Currently there are no integration tests. After major changes, the following tests should be performed manually:
- Plugin successfully loads in stash (if fails, did you forget to add a new class to atlassian-plugin.xml?)
- Go to stashbot settings in rep_1, enable stashbot and save, ensure jobs are updated in jenkins
- Clone rep_1, create empty commit, push, ensure build is triggered
- Create new branch, push to branch, create Pull Request, ensure verify build is triggered
- Ensure PR cannot merge until build succeeds
- Ensure PR can merge after build succeeds
- Ensure edits to PR that do not change from/to sha do not trigger a new build
- Repeat the above 4 steps with a PR from forked repo to parent
- Ensure publish builds are triggered properly
- Ensure failing build of each type correctly reports its failed status
- Ensure "Retrigger" links work
- Ensure comments to PRs override and report success/failure
Originally this plugin required a customized version of the jenkins-client library, but Cosmin, the author of this library, has generously (and expediently) accepted our patches, so the current version is maven is all that is required. If you are adding features which require patches to the library, however, you can do something like this to easily build your own copy and use it:
git clone https://github.com/RisingOak/jenkins-client.git $REPO_PATH
# make modifications, build jar using maven
atlas-mvn install:install-file -Dfile=$REPO_PATH/target/jenkins-client-0.1.5-SNAPSHOT.jar -DgroupId=com.offbytwo.jenkins -DartifactId=jenkins-client -Dversion=0.1.5-SNAPSHOT -Dpackaging=jar -DpomFile=$REPO_PATH/pom.xml
This project uses versions determined by git describe --dirty='-dirty' --abbrev=12
, and thus versions are of the form 1.2.3-N-gX where N is the number of commits since that tag and X is the exact 12-character prefix of the sha1 the version was built from.

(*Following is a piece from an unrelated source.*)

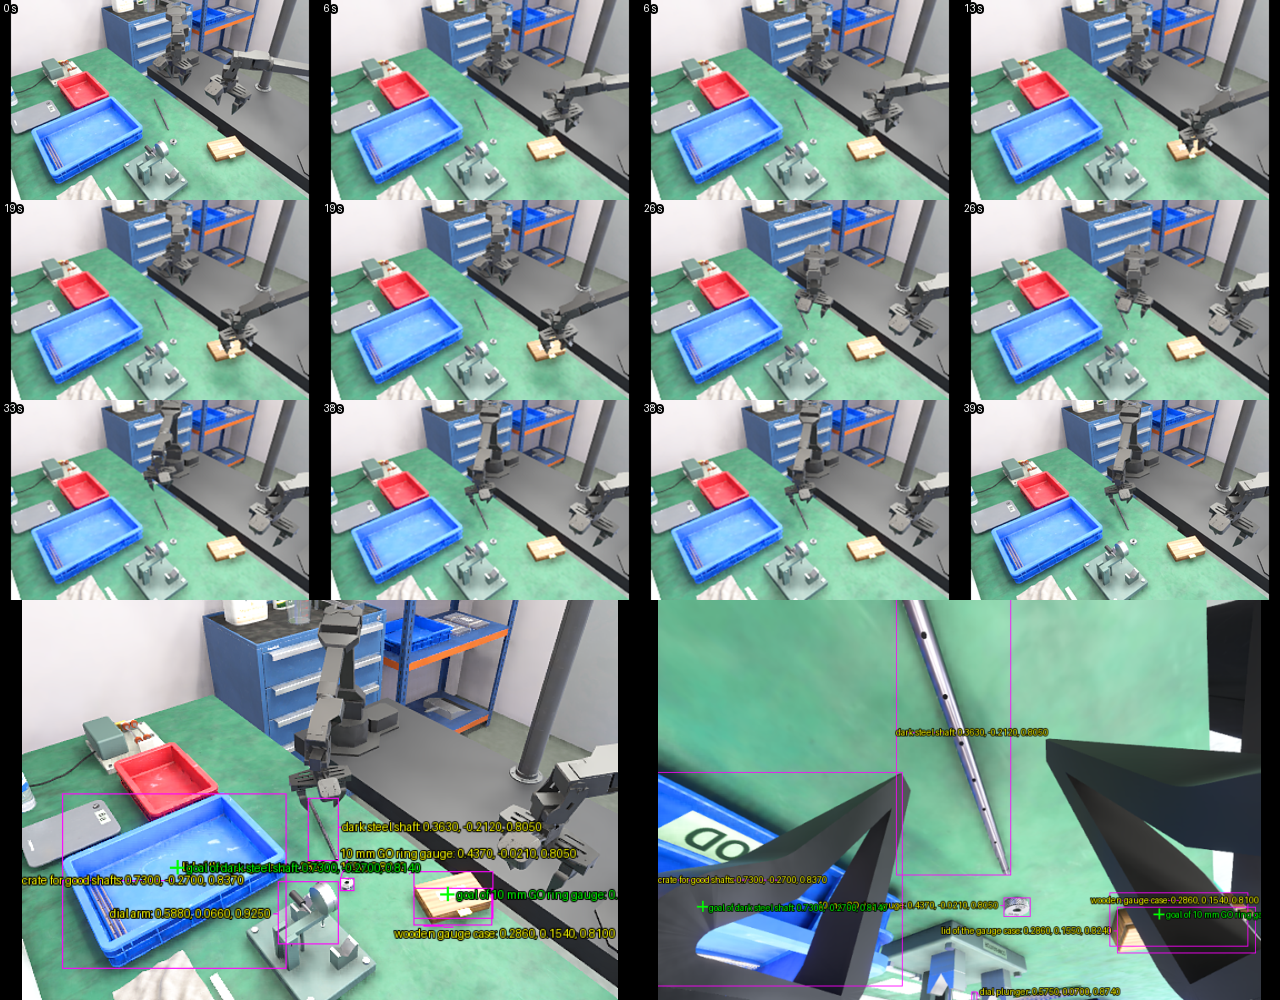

If you build using ./build/invoke-sdk.sh
, the version will be set automatically. Alternatively, you can set the DOMAIN_VERSION environemnt variable when invoking maven directly to override the version.
This is important because Atlassian plugins use OSGi and their version strings must be of the form "^\d+.\d+.\d+.*", so in order for jars that actually work to be produced, the tag must be a number such as "1.0.0". For that reason, feature branches will start "features/", and be merged into "master", which will occasionally be tagged for releases.
Not every released version will necessarily be put on the Atlassian Marketplace, but every released version should be stable (i.e. pass all unit tests, and be reasonably functional).
- JenkinsManager.updateAllJobs() and createMissingJobs() are untested.
- Better Test coverage - especially integration tests
- Error checking - validate hashes sent to build status, etc.
- Add authenticator to auth chain to allow dynamic credentials per-repo
- Supposedly jenkins supports groovy scripting. We could possibly expose more functionality via arbitrary groovy by plugging into this.
- Add support for using Bamboo for CI (or other CI tools)
Stashbot is released by Palantir Technologies, Inc. under the Apache 2.0 License. see the included LICENSE file for details.